The accumulation of senescent cells is thought to be one of the root causes of aging, and a growing body of evidence points to their direct contribution to numerous age-related conditions. Removing senescent cells is a narrow form of rejuvenation, capable of turning back measures of aging and age-related disease. Last year researchers published data on an approach to selective destruction of senescent cells based on interfering in the interaction between FOXO4 and p53. This pushes senescent cells into the form of programmed cell death known as apoptosis, while doing next to nothing to normal cells. The method of interference involves creating a safe but broken version of the FOXO4 protein, FOXO4-DRI, and introducing it into the body. A sizable fraction of senescent cells relying on the presence of working FOXO4 are destroyed as a result.

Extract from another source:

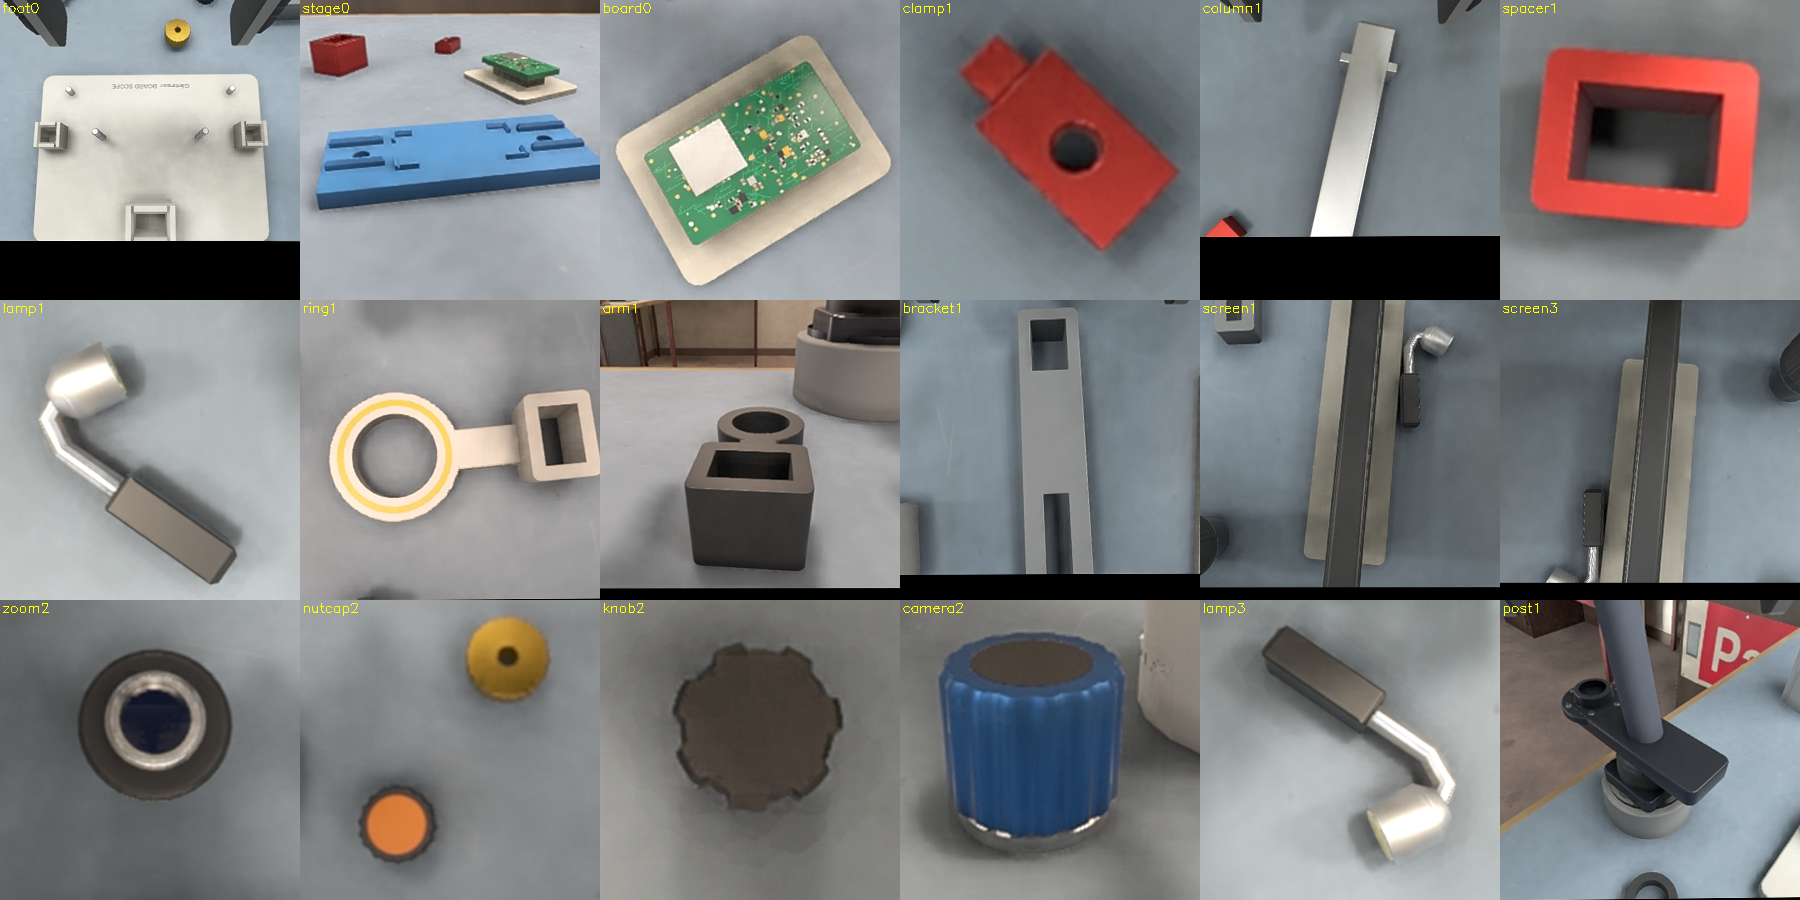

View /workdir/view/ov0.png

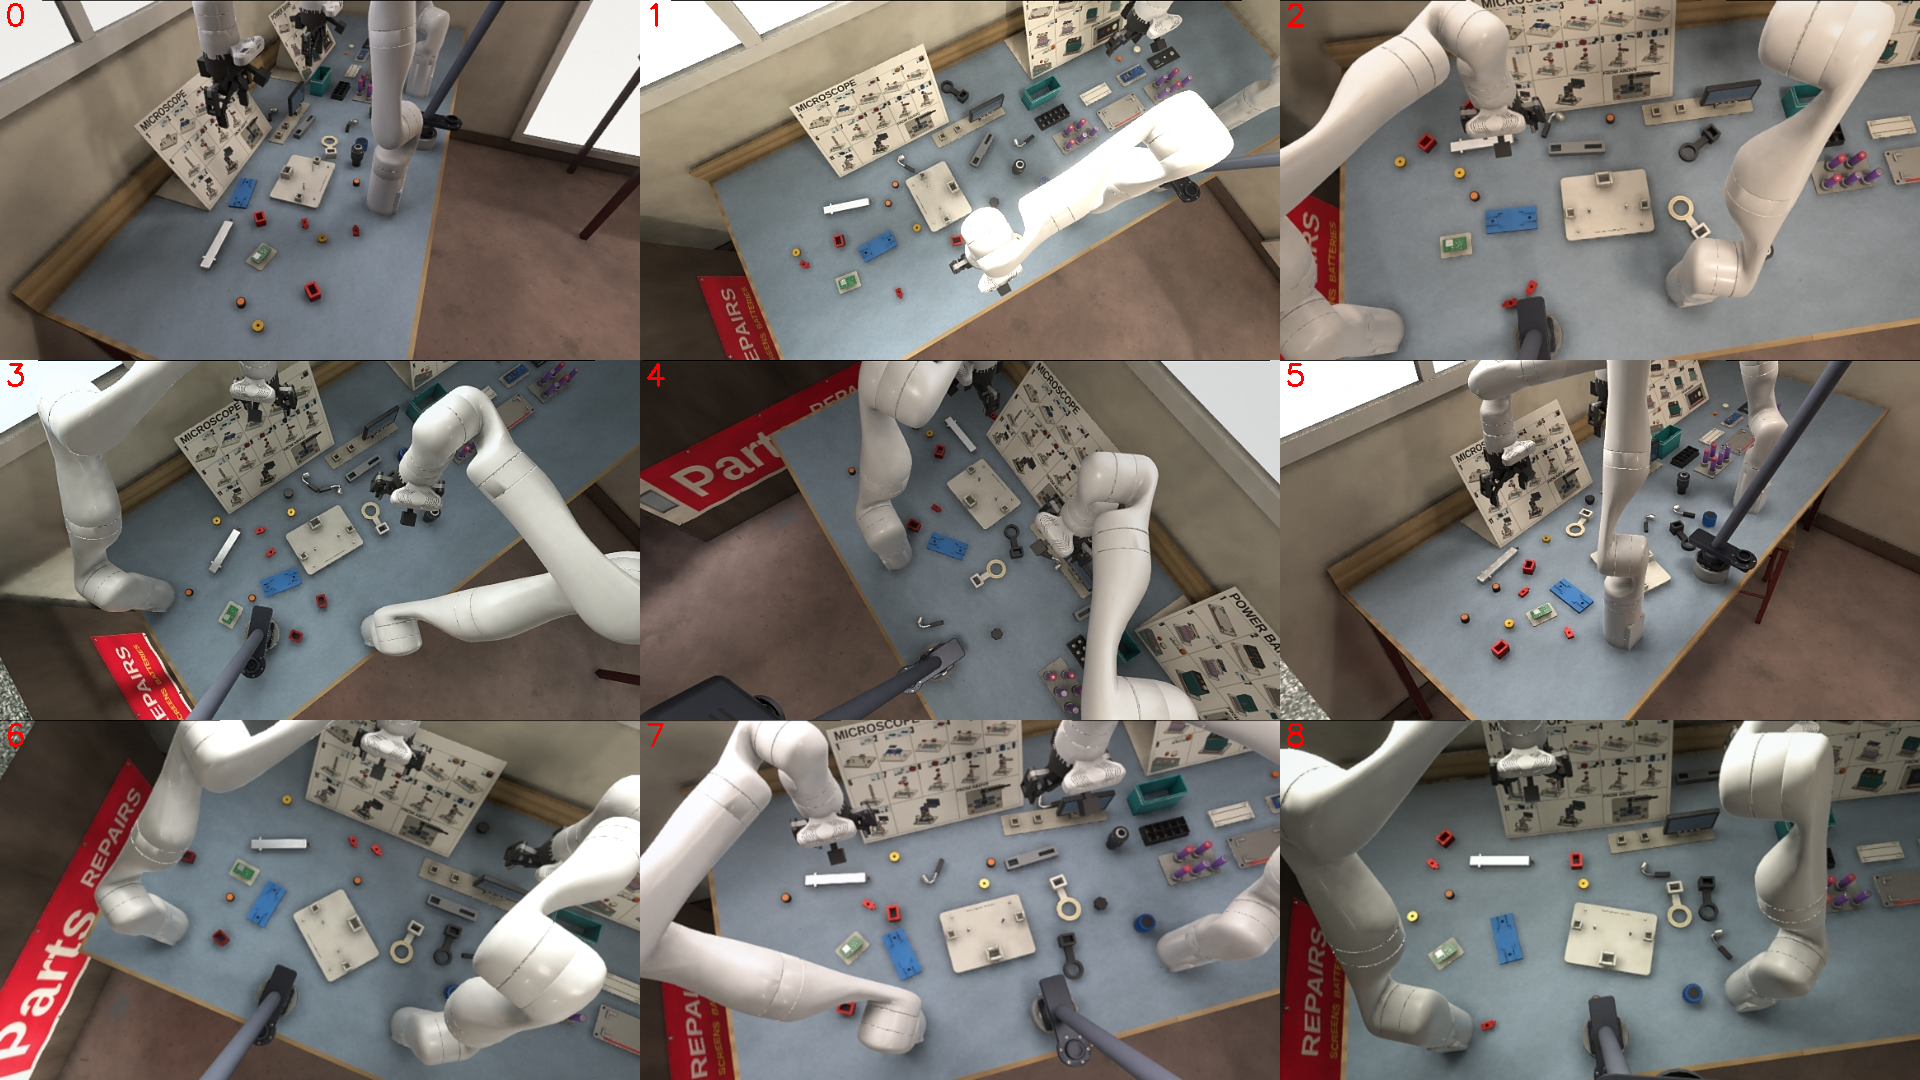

The principal researcher involved in this work has now started a company with the assistance of Apollo Ventures to further develop this line of work into a viable senolytic therapy.
Cleara Biotech has raised seed funding to advance a program that reversed aspects of aging in mice. The modified FOXO4-p53 interfering peptide program made headlines last year when it restored the physical fitness, hair growth, and kidney function of mice. Peter de Keizer, Ph.D., and his collaborators achieved the improvements by targeting cells that had entered senescence, a state in which they stop dividing and start secreting different factors. Studies have linked these cells to an array of big diseases, attracting multiple research groups and powering Unity Biotech to an $85 million IPO. Among all these activities, Keizer's peptide stood out because it eliminated senescent cells without harming healthy tissues.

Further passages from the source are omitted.